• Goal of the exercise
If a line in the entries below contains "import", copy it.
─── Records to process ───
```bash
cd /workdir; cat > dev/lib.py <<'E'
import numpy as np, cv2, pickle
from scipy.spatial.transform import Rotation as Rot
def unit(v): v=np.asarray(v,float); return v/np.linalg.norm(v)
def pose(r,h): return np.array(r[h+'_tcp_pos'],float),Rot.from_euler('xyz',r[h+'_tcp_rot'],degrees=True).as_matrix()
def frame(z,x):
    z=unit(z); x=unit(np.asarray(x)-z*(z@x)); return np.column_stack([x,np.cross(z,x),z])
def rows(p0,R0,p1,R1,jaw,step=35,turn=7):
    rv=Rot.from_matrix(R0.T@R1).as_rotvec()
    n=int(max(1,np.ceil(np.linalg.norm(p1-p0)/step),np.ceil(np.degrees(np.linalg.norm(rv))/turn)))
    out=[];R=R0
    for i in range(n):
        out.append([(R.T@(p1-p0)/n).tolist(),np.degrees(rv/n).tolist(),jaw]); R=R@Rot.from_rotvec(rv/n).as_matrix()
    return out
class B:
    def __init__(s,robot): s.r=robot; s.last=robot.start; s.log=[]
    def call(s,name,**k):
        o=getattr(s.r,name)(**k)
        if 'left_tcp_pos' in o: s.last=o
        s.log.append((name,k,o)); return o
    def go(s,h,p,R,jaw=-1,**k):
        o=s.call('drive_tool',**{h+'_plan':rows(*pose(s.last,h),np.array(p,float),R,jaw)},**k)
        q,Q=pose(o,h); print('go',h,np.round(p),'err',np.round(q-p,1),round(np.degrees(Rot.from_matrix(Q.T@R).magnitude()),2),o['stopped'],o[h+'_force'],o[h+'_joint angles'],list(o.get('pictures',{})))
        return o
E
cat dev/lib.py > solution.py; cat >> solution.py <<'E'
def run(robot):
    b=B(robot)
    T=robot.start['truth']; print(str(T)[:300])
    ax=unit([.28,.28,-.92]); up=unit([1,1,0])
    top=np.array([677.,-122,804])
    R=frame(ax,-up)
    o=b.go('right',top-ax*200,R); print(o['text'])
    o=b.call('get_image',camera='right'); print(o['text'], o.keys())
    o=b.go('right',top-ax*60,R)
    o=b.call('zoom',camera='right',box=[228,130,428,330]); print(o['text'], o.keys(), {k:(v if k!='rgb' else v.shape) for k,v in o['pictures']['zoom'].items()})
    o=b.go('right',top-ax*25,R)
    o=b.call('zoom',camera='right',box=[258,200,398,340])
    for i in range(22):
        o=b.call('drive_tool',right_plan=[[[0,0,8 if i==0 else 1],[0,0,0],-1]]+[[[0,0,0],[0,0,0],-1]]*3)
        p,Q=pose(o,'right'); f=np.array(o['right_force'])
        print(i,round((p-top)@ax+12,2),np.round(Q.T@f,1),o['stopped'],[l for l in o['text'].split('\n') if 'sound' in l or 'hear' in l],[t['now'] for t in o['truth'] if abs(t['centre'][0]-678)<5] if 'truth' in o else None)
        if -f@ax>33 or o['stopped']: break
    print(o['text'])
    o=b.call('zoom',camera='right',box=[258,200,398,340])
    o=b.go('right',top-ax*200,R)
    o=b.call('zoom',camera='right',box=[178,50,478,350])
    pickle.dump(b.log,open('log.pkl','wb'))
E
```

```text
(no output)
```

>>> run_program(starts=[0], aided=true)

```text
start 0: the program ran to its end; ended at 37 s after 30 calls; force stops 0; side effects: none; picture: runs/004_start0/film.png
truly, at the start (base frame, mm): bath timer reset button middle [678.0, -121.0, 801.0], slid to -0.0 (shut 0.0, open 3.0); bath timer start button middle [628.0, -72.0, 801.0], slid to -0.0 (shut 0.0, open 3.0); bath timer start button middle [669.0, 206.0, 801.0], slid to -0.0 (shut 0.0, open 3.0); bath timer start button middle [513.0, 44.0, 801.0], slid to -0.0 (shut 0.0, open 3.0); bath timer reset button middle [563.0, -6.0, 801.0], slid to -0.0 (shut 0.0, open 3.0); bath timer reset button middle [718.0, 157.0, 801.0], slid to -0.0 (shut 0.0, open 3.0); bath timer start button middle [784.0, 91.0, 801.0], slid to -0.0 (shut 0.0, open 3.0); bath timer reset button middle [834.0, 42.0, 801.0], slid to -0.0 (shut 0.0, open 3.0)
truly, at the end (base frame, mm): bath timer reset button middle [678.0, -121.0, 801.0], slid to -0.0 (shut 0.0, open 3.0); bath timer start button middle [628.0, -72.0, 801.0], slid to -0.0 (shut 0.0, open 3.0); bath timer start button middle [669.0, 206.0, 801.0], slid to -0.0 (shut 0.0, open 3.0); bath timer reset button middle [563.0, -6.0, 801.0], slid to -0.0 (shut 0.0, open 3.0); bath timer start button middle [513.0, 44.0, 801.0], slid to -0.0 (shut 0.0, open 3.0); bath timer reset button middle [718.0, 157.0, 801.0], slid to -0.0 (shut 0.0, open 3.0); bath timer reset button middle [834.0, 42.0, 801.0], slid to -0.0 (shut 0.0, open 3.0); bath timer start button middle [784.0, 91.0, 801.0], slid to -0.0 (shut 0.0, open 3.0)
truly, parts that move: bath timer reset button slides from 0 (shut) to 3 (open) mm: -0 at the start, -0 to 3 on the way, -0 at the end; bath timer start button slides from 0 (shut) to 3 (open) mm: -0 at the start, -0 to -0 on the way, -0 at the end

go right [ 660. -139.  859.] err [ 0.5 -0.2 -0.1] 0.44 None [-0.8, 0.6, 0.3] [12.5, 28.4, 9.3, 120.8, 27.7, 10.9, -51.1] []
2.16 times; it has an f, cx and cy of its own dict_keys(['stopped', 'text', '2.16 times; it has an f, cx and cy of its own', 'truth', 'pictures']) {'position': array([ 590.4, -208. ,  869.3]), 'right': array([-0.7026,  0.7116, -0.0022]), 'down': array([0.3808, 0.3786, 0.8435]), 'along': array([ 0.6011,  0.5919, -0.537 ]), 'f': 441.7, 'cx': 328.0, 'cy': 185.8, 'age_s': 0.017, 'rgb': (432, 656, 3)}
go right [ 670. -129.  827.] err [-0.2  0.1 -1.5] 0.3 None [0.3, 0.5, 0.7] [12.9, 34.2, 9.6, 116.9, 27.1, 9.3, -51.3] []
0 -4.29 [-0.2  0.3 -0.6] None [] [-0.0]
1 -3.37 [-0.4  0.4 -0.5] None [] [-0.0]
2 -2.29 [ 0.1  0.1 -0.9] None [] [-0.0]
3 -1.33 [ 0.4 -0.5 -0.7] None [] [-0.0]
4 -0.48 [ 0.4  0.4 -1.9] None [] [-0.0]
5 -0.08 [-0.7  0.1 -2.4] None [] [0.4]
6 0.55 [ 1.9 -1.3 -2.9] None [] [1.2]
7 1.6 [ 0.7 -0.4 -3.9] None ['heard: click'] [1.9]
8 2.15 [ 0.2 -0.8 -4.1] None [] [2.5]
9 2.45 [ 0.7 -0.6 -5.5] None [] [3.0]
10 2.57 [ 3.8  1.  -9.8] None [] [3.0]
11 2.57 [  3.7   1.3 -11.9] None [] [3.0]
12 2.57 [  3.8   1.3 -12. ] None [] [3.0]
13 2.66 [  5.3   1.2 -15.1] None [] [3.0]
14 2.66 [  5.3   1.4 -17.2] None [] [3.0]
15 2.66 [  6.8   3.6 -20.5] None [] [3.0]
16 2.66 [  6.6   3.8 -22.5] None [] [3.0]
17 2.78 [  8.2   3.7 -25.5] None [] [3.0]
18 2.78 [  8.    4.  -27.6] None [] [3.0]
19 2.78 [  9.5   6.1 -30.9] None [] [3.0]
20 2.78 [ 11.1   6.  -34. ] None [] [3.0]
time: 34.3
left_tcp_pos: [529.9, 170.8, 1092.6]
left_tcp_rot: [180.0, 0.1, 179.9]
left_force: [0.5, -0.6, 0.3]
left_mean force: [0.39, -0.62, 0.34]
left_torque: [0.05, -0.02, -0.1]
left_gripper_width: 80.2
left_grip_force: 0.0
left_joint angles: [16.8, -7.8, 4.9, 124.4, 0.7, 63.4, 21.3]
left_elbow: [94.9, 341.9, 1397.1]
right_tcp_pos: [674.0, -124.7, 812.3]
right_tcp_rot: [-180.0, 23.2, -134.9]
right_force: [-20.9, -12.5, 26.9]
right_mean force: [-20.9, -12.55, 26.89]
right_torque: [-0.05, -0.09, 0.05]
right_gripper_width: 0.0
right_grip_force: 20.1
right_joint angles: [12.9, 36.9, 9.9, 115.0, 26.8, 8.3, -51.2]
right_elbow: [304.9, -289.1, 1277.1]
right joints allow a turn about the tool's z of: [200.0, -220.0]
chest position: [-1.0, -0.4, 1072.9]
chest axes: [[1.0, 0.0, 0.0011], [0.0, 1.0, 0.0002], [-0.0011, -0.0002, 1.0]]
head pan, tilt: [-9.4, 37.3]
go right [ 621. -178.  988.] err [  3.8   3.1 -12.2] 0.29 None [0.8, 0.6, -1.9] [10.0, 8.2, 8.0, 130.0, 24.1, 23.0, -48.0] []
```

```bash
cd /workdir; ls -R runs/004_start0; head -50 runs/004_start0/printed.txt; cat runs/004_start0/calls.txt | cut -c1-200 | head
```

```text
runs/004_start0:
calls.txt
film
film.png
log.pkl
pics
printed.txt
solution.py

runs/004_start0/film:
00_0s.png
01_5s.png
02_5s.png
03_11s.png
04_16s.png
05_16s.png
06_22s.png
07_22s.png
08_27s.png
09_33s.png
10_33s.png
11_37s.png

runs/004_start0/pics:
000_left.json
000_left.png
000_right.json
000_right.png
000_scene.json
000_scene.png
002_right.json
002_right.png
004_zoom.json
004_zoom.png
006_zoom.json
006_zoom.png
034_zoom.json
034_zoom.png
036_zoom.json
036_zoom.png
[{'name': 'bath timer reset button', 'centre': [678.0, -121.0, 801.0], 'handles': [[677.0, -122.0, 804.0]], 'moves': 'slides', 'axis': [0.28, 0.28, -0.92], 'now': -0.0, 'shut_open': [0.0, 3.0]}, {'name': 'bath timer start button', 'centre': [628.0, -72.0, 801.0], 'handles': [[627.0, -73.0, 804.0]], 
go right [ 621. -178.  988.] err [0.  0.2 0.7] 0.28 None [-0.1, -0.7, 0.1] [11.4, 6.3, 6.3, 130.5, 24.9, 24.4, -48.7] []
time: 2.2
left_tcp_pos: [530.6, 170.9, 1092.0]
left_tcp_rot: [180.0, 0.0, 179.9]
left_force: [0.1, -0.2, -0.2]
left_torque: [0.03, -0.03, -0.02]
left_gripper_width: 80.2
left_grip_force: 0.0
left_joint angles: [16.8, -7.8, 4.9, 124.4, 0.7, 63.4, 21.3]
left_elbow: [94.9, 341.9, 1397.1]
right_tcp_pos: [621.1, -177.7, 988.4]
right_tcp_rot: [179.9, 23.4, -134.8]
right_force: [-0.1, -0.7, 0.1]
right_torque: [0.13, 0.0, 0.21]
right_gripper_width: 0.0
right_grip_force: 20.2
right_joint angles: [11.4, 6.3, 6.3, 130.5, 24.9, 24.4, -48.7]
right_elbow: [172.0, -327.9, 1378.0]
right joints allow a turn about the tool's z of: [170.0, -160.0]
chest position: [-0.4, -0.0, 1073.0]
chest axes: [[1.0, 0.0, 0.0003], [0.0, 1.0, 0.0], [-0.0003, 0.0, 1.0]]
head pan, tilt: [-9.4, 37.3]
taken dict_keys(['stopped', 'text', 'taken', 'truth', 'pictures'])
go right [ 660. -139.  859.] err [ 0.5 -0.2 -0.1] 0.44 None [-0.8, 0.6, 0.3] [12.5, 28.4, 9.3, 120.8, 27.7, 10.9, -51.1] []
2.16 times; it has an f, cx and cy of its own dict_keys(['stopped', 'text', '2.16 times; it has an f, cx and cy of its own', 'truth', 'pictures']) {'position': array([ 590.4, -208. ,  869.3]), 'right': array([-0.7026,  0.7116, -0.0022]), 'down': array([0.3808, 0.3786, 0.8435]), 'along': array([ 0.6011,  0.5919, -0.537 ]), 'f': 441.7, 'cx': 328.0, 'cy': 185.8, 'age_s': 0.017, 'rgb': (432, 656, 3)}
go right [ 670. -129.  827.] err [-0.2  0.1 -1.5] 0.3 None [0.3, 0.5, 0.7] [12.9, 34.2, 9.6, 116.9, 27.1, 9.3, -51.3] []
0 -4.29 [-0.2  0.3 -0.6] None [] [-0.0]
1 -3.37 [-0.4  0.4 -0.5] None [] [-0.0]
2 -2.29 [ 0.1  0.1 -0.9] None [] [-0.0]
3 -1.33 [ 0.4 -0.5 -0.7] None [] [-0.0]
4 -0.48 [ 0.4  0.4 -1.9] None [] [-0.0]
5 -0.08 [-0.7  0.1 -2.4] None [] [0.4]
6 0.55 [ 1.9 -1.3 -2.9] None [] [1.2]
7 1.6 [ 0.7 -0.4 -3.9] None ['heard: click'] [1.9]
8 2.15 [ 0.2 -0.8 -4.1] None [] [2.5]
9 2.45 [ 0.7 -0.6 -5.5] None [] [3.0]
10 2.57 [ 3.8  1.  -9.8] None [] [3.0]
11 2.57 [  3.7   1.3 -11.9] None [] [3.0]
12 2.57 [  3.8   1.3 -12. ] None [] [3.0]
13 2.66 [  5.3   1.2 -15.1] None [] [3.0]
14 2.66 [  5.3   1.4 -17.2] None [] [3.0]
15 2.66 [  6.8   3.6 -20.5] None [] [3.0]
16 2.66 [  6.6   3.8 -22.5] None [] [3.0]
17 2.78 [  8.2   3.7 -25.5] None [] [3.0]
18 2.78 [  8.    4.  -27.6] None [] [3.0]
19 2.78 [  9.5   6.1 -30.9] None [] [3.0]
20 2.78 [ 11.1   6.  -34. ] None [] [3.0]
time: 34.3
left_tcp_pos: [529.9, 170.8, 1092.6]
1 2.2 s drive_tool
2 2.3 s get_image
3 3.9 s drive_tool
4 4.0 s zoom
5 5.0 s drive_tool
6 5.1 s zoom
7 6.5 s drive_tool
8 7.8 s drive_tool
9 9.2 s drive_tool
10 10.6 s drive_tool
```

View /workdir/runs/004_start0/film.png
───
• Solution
import numpy as np, cv2, pickle
from scipy.spatial.transform import Rotation as Rot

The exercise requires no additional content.